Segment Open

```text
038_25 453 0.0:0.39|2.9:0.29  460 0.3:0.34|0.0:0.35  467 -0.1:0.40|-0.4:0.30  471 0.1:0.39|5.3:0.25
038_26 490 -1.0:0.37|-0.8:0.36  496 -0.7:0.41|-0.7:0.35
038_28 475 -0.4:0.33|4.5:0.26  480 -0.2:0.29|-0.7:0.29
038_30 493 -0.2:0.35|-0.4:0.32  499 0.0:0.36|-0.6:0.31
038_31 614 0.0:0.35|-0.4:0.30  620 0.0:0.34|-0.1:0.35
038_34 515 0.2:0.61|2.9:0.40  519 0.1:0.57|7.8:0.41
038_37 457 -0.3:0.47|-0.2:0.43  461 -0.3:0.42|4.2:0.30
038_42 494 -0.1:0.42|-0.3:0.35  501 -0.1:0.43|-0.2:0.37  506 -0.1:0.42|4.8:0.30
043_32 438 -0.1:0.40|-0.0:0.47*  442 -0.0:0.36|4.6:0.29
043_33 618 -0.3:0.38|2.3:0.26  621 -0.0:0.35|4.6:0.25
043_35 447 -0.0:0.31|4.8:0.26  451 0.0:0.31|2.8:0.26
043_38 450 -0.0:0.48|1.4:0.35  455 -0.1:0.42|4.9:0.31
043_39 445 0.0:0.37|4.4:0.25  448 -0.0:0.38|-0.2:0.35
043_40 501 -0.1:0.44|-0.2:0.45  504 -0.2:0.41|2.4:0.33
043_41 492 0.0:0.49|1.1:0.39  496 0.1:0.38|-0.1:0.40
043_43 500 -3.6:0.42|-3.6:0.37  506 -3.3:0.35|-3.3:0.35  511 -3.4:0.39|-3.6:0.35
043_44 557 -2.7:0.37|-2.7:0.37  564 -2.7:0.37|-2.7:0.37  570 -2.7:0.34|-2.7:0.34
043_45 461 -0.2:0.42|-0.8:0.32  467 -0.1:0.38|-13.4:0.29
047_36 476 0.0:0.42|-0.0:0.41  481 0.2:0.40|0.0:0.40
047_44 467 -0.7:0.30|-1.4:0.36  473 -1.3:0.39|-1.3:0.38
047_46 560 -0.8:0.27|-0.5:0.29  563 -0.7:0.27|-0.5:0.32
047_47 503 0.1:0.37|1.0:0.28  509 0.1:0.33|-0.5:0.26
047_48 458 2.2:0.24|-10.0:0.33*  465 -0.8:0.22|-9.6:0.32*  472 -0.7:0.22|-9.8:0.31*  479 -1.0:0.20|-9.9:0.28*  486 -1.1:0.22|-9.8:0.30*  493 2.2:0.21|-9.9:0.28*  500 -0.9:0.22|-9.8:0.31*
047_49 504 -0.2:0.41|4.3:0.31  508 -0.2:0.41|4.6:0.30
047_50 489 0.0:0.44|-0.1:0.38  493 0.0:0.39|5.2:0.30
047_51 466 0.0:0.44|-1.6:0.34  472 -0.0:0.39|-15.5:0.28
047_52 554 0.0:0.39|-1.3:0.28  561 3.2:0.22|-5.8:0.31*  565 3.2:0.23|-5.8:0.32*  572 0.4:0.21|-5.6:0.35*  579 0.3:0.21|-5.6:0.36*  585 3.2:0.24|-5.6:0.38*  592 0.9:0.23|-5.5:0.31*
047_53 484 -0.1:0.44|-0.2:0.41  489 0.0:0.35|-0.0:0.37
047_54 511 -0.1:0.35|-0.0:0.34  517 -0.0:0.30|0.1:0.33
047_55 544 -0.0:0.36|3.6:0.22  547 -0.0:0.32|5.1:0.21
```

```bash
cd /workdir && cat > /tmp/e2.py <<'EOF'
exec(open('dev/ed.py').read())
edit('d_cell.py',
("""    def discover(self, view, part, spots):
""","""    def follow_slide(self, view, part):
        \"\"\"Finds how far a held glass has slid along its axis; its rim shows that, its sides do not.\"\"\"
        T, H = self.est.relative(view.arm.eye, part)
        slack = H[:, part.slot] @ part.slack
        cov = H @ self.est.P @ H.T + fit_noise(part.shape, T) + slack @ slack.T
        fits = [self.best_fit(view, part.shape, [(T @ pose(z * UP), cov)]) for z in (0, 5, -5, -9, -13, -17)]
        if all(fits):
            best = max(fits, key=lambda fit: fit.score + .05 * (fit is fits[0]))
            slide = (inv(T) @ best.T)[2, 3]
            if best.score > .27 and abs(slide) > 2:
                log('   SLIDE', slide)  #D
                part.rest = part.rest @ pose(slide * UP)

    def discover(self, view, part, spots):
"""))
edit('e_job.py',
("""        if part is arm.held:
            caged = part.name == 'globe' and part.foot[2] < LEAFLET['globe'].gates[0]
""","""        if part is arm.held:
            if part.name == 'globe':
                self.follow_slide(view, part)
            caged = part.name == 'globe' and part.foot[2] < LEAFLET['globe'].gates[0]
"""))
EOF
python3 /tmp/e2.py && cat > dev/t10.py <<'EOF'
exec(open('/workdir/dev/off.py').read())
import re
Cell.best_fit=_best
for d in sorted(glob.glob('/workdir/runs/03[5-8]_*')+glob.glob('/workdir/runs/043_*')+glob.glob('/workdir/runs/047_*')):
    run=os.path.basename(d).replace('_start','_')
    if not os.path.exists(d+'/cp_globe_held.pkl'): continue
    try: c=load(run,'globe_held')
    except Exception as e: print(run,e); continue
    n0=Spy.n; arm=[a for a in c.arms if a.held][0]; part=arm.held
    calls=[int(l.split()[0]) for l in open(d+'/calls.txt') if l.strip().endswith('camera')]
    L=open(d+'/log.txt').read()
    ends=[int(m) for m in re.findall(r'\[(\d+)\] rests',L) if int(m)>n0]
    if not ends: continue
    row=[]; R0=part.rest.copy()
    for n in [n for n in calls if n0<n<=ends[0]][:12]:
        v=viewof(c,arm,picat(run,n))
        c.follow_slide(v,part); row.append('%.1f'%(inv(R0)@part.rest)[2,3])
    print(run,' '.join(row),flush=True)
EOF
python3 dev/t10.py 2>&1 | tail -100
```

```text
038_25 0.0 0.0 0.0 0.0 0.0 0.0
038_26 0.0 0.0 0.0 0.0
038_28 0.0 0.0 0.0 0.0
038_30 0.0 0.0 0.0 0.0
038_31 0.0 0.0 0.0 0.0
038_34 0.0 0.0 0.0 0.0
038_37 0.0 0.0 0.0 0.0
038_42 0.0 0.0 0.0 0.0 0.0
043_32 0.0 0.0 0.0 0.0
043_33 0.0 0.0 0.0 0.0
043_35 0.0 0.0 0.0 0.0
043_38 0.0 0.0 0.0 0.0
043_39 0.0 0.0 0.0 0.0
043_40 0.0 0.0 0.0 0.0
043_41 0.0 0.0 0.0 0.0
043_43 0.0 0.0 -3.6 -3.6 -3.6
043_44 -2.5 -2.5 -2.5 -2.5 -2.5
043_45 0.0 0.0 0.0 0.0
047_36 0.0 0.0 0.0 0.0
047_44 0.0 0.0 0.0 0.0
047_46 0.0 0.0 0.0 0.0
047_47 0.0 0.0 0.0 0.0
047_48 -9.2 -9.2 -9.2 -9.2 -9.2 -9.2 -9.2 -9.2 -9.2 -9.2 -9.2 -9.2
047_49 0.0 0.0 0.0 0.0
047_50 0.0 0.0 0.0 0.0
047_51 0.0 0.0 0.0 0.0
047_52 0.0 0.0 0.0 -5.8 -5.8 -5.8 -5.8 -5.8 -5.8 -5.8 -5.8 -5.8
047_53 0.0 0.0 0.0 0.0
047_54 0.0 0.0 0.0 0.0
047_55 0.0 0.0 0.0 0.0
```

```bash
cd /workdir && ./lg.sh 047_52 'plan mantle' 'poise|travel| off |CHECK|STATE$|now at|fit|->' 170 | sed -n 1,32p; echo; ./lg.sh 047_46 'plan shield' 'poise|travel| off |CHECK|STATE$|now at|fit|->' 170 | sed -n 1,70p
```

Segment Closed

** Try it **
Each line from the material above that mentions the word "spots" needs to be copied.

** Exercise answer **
("""    def discover(self, view, part, spots):
    def discover(self, view, part, spots):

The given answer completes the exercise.